Las graves realidades que enfrenta China (por ejemplo, la corrupción y una brecha social en constante aumento) no se plantearán como temas de debate. Los miembros del PCC nunca tendrán la oportunidad de plantear ante un auditorio numeroso las preocupaciones que puedan tener. No llegarán a debatir la protección de los derechos de los ciudadanos, la relajación de los estrictos controles a los medios de comunicación, los derechos de los campesinos a migrar o tomar trabajos en las ciudades, o si se tolerará que los trabajadores se organicen en sindicatos independientes.
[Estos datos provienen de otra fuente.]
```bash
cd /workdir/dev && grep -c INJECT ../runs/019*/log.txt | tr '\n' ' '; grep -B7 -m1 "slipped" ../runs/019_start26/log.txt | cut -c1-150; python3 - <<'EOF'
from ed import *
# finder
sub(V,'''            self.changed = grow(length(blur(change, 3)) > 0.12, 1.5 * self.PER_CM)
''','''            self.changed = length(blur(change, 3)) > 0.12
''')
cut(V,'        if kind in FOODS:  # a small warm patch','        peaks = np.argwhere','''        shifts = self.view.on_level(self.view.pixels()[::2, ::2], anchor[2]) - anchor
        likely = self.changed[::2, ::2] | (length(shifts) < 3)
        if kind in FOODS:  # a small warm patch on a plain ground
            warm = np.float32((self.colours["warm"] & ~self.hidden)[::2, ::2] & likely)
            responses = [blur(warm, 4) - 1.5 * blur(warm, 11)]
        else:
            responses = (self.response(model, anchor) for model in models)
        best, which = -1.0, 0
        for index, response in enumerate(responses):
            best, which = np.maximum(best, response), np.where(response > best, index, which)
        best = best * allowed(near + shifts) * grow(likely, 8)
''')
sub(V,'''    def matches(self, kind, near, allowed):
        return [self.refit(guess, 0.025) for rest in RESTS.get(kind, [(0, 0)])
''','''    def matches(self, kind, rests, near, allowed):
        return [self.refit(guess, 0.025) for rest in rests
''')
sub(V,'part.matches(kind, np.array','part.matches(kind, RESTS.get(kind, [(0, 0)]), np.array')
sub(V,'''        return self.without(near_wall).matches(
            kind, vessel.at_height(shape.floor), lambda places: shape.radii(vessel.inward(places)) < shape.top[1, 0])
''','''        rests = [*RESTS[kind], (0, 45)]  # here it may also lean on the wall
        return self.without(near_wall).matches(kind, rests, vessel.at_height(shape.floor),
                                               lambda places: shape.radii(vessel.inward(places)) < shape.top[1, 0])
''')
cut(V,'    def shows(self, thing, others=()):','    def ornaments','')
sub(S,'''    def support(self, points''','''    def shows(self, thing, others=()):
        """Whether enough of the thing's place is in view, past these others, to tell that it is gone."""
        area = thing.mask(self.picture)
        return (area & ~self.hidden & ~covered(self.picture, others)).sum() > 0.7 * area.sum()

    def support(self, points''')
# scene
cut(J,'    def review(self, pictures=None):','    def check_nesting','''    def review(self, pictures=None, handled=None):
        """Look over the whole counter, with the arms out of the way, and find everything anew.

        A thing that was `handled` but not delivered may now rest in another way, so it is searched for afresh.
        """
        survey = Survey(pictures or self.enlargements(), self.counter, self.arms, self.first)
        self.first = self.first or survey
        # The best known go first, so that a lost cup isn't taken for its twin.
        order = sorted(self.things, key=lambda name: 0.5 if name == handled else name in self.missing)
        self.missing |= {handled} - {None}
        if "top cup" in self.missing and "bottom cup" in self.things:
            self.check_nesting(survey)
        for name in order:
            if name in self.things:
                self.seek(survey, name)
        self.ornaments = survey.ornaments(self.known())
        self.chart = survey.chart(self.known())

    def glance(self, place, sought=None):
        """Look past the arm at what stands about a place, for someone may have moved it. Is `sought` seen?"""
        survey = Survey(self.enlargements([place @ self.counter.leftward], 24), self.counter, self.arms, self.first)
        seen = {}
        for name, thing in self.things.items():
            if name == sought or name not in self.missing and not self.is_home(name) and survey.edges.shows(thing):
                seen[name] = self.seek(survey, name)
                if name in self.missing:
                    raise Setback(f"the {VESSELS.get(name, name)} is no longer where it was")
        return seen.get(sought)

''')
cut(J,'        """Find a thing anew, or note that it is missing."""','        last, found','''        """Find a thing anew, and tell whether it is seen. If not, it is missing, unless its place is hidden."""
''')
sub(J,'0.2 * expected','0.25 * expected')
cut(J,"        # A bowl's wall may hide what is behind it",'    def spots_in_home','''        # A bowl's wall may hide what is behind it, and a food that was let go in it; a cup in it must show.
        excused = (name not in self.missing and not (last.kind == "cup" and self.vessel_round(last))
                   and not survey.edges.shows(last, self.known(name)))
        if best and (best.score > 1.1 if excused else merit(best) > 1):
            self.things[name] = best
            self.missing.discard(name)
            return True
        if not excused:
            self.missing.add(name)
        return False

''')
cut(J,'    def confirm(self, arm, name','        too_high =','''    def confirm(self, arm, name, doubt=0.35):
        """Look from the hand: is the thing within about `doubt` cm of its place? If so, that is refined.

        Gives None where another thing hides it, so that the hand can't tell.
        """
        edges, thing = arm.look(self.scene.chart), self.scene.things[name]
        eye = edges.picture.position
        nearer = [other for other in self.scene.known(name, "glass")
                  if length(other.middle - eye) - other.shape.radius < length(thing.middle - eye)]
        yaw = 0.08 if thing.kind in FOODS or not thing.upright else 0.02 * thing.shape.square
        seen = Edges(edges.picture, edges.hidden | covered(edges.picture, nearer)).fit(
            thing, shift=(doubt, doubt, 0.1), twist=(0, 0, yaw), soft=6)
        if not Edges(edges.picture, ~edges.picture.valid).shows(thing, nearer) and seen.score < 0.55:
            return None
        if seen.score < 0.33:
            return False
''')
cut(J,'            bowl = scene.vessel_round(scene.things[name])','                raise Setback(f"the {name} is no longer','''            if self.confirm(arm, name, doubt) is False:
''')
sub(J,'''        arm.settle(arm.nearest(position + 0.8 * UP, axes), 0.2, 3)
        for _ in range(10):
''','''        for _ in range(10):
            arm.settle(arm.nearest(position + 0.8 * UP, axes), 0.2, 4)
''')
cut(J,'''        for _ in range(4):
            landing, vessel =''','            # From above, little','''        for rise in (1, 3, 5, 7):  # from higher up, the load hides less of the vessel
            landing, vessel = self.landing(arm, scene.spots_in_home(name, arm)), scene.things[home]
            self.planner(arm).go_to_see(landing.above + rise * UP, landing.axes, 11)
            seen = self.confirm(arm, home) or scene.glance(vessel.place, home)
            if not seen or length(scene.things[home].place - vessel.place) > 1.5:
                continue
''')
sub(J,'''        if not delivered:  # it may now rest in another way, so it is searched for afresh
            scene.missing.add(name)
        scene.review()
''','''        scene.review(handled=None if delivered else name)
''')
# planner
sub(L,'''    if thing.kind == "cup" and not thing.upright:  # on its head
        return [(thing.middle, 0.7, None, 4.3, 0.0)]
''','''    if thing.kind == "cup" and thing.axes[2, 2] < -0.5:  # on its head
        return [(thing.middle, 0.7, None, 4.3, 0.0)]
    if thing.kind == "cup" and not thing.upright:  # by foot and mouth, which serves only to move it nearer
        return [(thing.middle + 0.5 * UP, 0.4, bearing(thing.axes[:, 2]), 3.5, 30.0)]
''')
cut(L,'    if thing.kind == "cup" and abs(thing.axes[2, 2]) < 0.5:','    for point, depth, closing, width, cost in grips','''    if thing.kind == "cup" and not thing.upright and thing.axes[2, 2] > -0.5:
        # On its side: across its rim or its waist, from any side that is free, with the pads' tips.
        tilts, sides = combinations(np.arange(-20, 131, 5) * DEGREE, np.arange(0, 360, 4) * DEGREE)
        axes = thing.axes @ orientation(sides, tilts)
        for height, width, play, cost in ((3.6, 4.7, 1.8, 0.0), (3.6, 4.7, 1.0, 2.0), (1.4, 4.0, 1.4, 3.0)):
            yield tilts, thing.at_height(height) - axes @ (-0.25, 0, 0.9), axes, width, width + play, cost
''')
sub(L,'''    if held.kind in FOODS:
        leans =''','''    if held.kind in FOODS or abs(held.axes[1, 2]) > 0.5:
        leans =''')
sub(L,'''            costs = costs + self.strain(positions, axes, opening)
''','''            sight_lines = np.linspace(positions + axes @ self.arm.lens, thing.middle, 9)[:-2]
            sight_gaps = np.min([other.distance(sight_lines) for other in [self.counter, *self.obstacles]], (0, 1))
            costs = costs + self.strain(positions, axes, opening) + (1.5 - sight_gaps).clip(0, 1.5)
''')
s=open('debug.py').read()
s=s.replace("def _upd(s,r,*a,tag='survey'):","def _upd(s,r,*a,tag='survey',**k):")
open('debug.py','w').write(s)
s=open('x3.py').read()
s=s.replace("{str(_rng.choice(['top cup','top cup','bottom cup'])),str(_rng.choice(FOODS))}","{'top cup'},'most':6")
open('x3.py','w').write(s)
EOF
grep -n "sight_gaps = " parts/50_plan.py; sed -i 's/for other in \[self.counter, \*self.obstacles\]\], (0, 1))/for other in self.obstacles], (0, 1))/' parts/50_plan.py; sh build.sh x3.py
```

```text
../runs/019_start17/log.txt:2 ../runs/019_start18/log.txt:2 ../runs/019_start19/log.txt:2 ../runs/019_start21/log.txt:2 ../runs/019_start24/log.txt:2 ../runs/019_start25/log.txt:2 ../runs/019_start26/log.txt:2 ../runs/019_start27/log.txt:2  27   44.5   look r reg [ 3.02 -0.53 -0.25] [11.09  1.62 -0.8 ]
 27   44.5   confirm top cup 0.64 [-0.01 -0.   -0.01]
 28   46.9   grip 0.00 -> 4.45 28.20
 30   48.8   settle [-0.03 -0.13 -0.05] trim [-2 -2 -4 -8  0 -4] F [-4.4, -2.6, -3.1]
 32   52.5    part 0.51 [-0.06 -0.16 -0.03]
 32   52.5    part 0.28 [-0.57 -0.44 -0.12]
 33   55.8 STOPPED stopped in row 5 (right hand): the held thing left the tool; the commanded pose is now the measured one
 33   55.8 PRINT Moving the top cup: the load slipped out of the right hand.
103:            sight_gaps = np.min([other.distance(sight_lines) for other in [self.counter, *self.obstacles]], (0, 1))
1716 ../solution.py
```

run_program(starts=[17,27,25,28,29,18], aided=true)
Entonces, ¿cuál será la importancia de este 16to. Congreso del Partido?

Ciertamente no proporcionará un foro donde debatir las inevitables reformas políticas que China debe iniciar, largamente esperadas y urgentemente necesarias Con su cambio de fecha para noviembre (aparentemente Jiang Zemin se había comprometido a dos cosas al mismo tiempo al prometer viajar a Texas para reunirse con el Presidente Bush en su rancho de Crawford), el 16to. Congreso del Partido, en el cual se ungirá la próxima generación de líderes chinos, parece haber quedado en segunda fila, cediendo su lugar a una visita diplomática.